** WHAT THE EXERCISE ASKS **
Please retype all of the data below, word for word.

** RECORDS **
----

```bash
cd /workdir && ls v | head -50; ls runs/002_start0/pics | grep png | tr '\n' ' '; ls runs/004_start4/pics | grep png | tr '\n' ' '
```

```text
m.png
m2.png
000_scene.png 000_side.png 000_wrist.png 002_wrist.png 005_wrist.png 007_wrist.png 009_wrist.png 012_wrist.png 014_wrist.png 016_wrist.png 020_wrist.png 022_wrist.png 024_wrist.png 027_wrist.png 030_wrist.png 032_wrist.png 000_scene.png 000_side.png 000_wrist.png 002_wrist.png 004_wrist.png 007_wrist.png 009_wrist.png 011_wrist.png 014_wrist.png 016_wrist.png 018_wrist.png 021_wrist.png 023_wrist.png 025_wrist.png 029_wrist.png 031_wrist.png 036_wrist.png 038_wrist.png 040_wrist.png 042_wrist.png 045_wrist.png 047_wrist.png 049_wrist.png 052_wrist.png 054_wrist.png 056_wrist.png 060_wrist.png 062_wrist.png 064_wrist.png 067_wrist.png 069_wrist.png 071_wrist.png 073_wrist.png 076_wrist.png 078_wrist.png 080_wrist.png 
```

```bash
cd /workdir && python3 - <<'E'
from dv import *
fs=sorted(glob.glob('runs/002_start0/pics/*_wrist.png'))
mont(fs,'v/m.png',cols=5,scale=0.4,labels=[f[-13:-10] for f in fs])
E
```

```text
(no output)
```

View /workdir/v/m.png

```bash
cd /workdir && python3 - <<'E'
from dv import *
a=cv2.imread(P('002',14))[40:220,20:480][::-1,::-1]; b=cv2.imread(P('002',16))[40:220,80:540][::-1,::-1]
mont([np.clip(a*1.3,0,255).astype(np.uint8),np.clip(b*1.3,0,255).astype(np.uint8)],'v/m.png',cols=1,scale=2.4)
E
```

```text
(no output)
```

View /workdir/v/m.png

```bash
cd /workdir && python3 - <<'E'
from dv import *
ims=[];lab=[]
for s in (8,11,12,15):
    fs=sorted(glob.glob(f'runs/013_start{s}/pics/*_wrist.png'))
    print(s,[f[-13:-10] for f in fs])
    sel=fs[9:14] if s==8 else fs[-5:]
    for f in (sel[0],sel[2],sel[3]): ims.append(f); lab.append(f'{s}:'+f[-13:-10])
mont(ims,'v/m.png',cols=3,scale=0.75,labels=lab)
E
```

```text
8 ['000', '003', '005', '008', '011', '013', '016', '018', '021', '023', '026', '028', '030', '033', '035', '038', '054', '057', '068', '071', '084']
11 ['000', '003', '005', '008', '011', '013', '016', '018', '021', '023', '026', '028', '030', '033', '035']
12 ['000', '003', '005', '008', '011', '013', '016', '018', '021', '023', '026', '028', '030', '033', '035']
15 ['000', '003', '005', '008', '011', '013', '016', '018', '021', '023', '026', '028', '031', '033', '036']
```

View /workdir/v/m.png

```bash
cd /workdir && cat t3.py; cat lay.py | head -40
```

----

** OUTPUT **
```bash
cd /workdir && ls v | head -50; ls runs/002_start0/pics | grep png | tr '\n' ' '; ls runs/004_start4/pics | grep png | tr '\n' ' '
```

```text
m.png
m2.png
000_scene.png 000_side.png 000_wrist.png 002_wrist.png 005_wrist.png 007_wrist.png 009_wrist.png 012_wrist.png 014_wrist.png 016_wrist.png 020_wrist.png 022_wrist.png 024_wrist.png 027_wrist.png 030_wrist.png 032_wrist.png 000_scene.png 000_side.png 000_wrist.png 002_wrist.png 004_wrist.png 007_wrist.png 009_wrist.png 011_wrist.png 014_wrist.png 016_wrist.png 018_wrist.png 021_wrist.png 023_wrist.png 025_wrist.png 029_wrist.png 031_wrist.png 036_wrist.png 038_wrist.png 040_wrist.png 042_wrist.png 045_wrist.png 047_wrist.png 049_wrist.png 052_wrist.png 054_wrist.png 056_wrist.png 060_wrist.png 062_wrist.png 064_wrist.png 067_wrist.png 069_wrist.png 071_wrist.png 073_wrist.png 076_wrist.png 078_wrist.png 080_wrist.png 
```

```bash
cd /workdir && python3 - <<'E'
from dv import *
fs=sorted(glob.glob('runs/002_start0/pics/*_wrist.png'))
mont(fs,'v/m.png',cols=5,scale=0.4,labels=[f[-13:-10] for f in fs])
E
```

```text
(no output)
```

View /workdir/v/m.png

```bash
cd /workdir && python3 - <<'E'
from dv import *
a=cv2.imread(P('002',14))[40:220,20:480][::-1,::-1]; b=cv2.imread(P('002',16))[40:220,80:540][::-1,::-1]
mont([np.clip(a*1.3,0,255).astype(np.uint8),np.clip(b*1.3,0,255).astype(np.uint8)],'v/m.png',cols=1,scale=2.4)
E
```

```text
(no output)
```

View /workdir/v/m.png

```bash
cd /workdir && python3 - <<'E'
from dv import *
ims=[];lab=[]
for s in (8,11,12,15):
    fs=sorted(glob.glob(f'runs/013_start{s}/pics/*_wrist.png'))
    print(s,[f[-13:-10] for f in fs])
    sel=fs[9:14] if s==8 else fs[-5:]
    for f in (sel[0],sel[2],sel[3]): ims.append(f); lab.append(f'{s}:'+f[-13:-10])
mont(ims,'v/m.png',cols=3,scale=0.75,labels=lab)
E
```

```text
8 ['000', '003', '005', '008', '011', '013', '016', '018', '021', '023', '026', '028', '030', '033', '035', '038', '054', '057', '068', '071', '084']
11 ['000', '003', '005', '008', '011', '013', '016', '018', '021', '023', '026', '028', '030', '033', '035']
12 ['000', '003', '005', '008', '011', '013', '016', '018', '021', '023', '026', '028', '030', '033', '035']
15 ['000', '003', '005', '008', '011', '013', '016', '018', '021', '023', '026', '028', '031', '033', '036']
```

View /workdir/v/m.png

```bash
cd /workdir && cat t3.py; cat lay.py | head -40
```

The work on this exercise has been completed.